September’s father clung to his wife and his daughter, laughing and crying. “How could we be mad? Look at everything you’ve done!”

“Everything?”

“My girl,” her mother said proudly. Her father stood as straight as a man who had never been to war, and his leg didn’t pain him at all.

“But how did you escape Tanaquill?” September protested. “Where is Saturday? Is that a crown, Buss?” And then the squeezing grew much heavier, for a Wyverary added his heft to it. They all said her name so many times she began to think of changing it.

Blunderbuss gave a little wombat howl of triumph. “Too right it is! I’m Queen! Good Queen Buss! Actually, I’m Tobacconist. Met that Jacquard lady, she let me pick and I wanted to be a Tobacconist so I am! I’ve already chewed up a few laws—the Spitting Ceremony’s Tuesday! All of Wom is coming and most of Fairyland! Well. Not Mallow. Lye’s got her for safekeeping. Forgiveness is forgiveness but I’m a practical wombat. They say they’ll send their best luckfig tarts. She and Lye have got the ovens going again in that daft bathhouse of theirs.”
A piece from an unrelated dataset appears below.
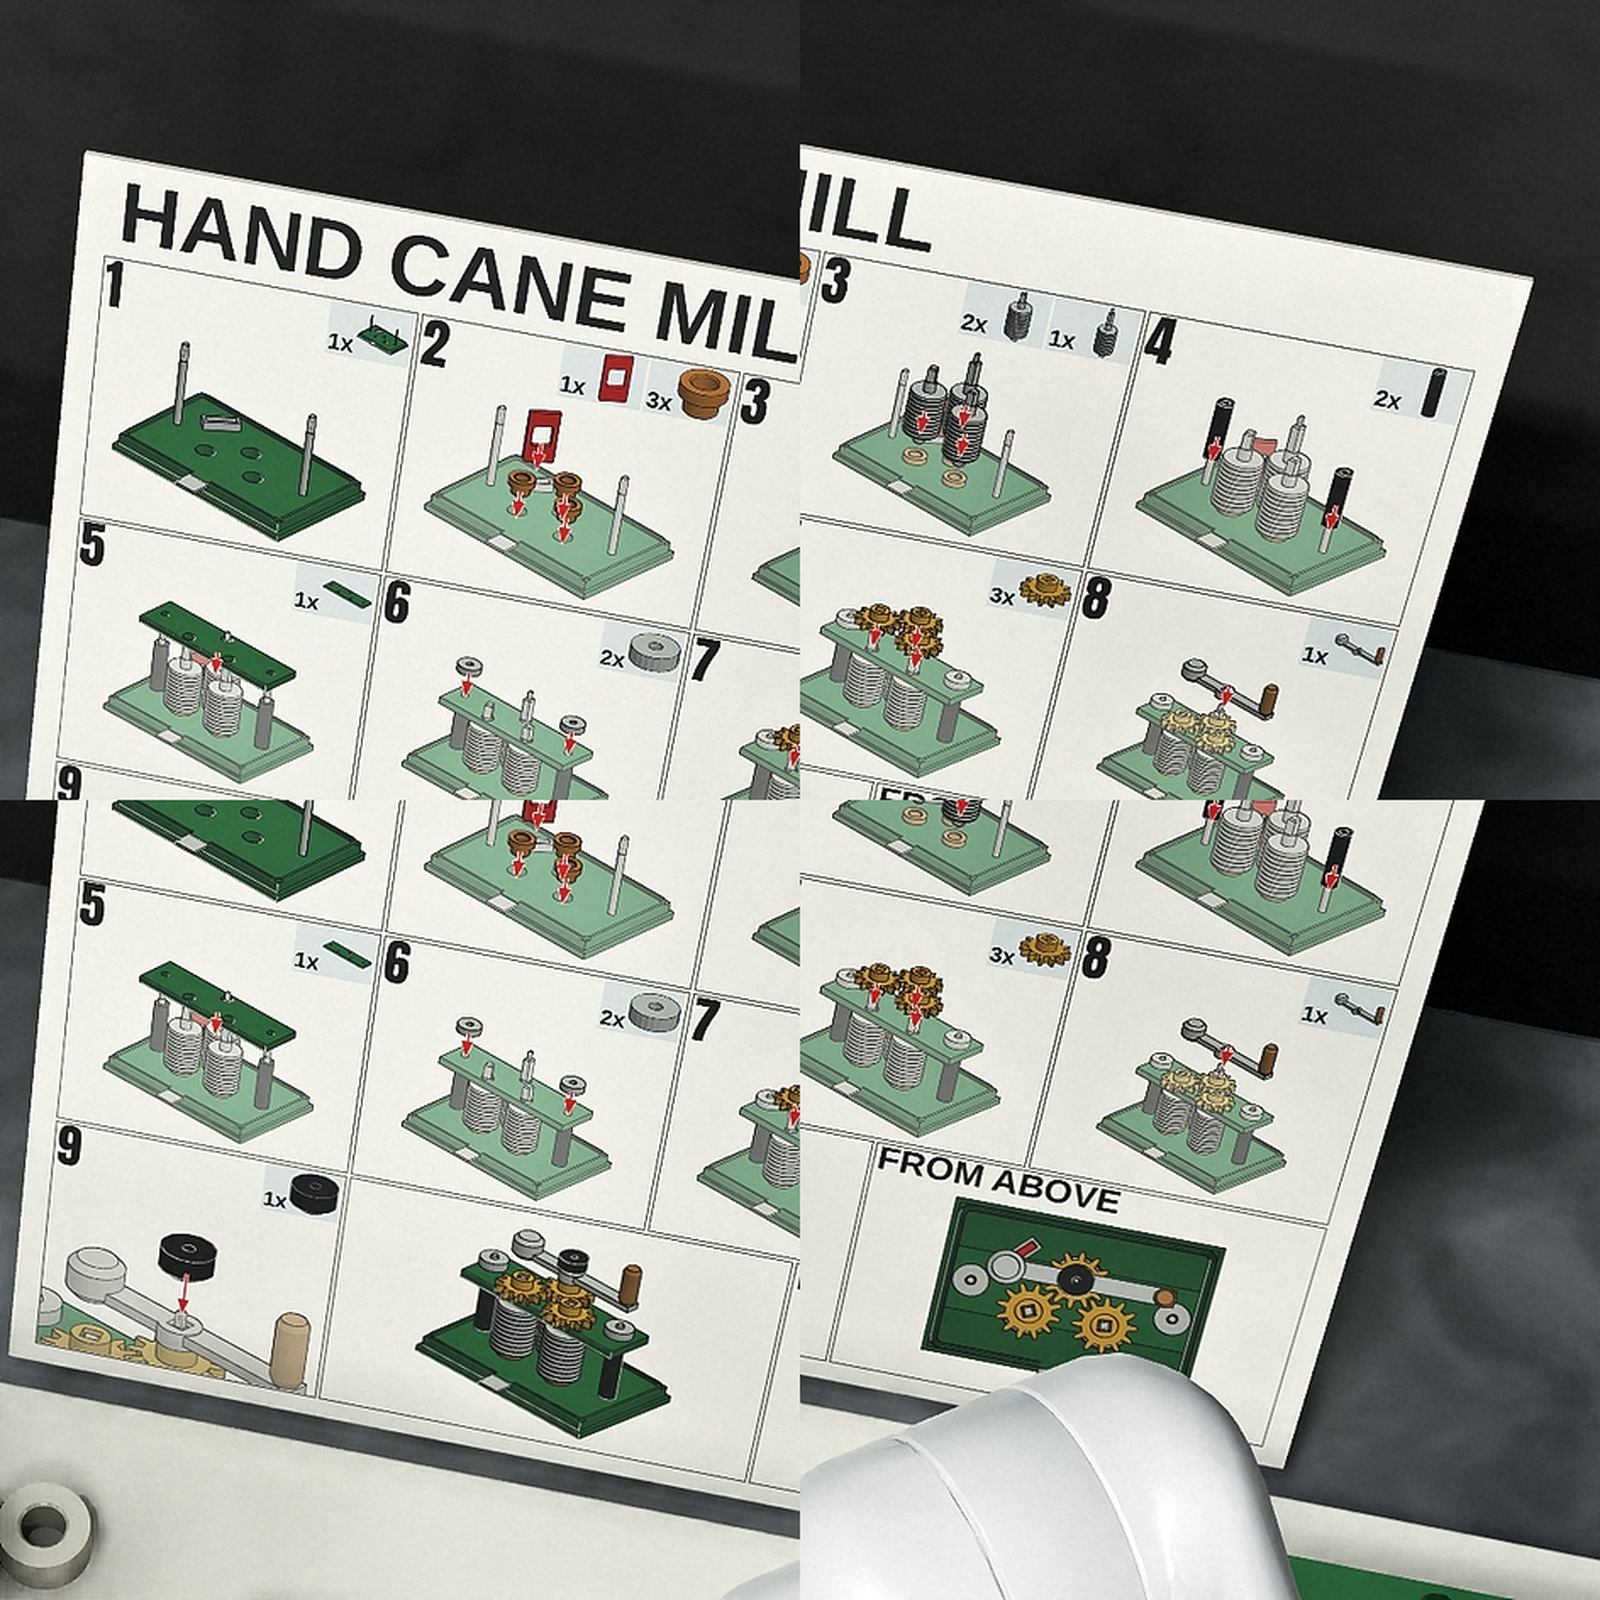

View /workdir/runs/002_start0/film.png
“Oh, calm down you … you goofy-face,” Ell said, blushing furiously. It had taken all of his strength to say I love you in Wom. “Technically, September, you won,” A-Through-L explained. “Ajax said so, once he recovered from his shock. Oh—don’t worry! He’s quite all right. He’s only little on the inside. A Dandy, like he said. Tanaquill only nicked him. You brought the Heart of Fairyland to Runnymede Square. You won the throne. But then you died. And Saturday had collapsed again—the smoke, you know, very bad for ocean-folk. And the grief. And I … I was in no state. I couldn’t see anything but you being dead and Death begins with D but I couldn’t bear it, I couldn’t. So the crown rolled off your head and knocked up against Buss. Last wombat standing.”